Sponsorship of a qualifying transaction of a Capital Pool Company is required by the Exchange unless exempt in accordance with the Exchange policies. The Company is currently reviewing the requirements for sponsorship and may apply for an exemption from the sponsorship requirements pursuant to the Exchange policies. However, there is no assurance that the Company will obtain this exemption.
The Company will issue additional press releases related to the Qualifying Transaction and other material information as it becomes available.
For more information, please contact:
President & Chief Executive Officer
Phone: (416) 213-8118 Ext. 210
Completion of the Qualifying Transaction is subject to a number of conditions, including but not limited to, Exchange acceptance and, if applicable, pursuant to Exchange requirements, majority of the minority shareholder approval. Where applicable, the Qualifying Transaction cannot close until the required approval is obtained. There can be no assurance that the Qualifying Transaction will be completed or at all.
Investors are cautioned that, except as disclosed in the management information circular or filing statement to be prepared in connection with the Qualifying Transaction, any information released or received with respect to the Qualifying Transaction may not be accurate or complete and should not be relied upon. Trading in the securities of a capital pool company should be considered highly speculative.
The TSX Venture Exchange Inc. has in no way passed upon the merits of the proposed Qualifying Transaction and has neither approved nor disapproved the contents of this press release.

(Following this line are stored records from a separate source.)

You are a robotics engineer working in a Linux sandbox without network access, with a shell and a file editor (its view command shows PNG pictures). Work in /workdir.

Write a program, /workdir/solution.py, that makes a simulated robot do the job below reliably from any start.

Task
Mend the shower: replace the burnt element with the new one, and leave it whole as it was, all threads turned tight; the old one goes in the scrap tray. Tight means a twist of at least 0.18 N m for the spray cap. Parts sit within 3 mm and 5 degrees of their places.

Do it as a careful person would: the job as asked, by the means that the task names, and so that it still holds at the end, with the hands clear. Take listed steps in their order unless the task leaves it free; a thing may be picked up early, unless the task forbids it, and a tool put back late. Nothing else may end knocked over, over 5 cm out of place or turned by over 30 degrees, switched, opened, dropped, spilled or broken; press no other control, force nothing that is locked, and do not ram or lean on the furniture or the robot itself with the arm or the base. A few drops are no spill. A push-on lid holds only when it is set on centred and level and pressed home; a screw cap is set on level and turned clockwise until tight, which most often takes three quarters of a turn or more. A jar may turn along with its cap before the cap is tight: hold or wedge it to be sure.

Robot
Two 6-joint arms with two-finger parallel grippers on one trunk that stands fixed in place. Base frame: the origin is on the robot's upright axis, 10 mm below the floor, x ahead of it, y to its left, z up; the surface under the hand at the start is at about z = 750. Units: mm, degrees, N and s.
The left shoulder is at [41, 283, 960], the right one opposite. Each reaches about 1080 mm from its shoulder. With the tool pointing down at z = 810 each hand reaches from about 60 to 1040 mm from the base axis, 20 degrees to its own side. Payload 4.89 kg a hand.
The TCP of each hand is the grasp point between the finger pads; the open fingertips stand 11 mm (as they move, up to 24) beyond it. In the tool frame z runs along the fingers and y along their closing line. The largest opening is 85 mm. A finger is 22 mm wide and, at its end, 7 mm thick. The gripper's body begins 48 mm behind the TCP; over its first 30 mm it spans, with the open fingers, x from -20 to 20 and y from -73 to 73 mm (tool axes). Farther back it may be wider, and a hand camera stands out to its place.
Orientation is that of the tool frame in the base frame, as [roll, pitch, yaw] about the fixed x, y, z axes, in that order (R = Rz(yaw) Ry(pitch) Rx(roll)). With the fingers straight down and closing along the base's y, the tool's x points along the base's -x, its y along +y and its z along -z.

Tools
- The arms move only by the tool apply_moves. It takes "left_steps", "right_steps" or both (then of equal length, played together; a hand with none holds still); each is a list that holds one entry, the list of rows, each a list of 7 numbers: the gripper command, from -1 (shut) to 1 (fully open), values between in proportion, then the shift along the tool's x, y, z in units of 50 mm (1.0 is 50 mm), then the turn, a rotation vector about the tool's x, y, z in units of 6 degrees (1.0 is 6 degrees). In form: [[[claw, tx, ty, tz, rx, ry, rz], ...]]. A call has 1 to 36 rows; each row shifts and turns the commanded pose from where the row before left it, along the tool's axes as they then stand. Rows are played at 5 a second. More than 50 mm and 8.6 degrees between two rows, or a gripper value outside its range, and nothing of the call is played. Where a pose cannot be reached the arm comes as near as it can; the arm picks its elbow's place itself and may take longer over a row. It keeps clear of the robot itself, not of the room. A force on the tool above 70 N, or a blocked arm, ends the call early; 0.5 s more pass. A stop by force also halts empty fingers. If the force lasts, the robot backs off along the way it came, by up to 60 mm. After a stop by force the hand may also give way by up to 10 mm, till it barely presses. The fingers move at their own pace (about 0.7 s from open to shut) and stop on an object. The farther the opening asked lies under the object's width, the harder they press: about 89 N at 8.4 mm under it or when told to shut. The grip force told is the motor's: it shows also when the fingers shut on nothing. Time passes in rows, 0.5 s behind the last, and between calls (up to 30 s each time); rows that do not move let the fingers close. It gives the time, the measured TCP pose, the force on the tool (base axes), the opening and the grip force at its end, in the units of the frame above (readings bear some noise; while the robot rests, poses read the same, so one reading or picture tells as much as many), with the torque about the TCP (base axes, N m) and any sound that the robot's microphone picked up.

CAUTIONARY STATEMENT REGARDING FORWARD-LOOKING INFORMATION: This news release includes certain “forward-looking statements” under applicable Canadian securities legislation. Forward-looking statements include, but are not limited to, statements with respect to: the terms and conditions of the proposed Qualifying Transaction; the terms and conditions of the proposed Private Placement; use of funds; and the business and operations of the Resulting Issuer after completion of the proposed Qualifying Transaction. Forward-looking statements are necessarily based upon a number of estimates and assumptions that, while considered reasonable, are subject to known and unknown risks, uncertainties, and other factors which may cause the actual results and future events to differ materially from those expressed or implied by such forward-looking statements. Such factors include, but are not limited to: general business, economic, competitive, political and social uncertainties; delay or failure to receive board, shareholder or regulatory approvals; and the results of operations. There can be no assurance that such statements will prove to be accurate, as actual results and future events could differ materially from those anticipated in such statements. Accordingly, readers should not place undue reliance on forward-looking statements. The Company and Fire & Flower disclaim any intention or obligation to update or revise any forward-looking statements, whether as a result of new information, future events or otherwise, except as required by law.
Neither the Exchange nor its Regulation Services Provider (as that term is defined in the policies of the Exchange) accepts responsibility for the adequacy or accuracy of this Press release.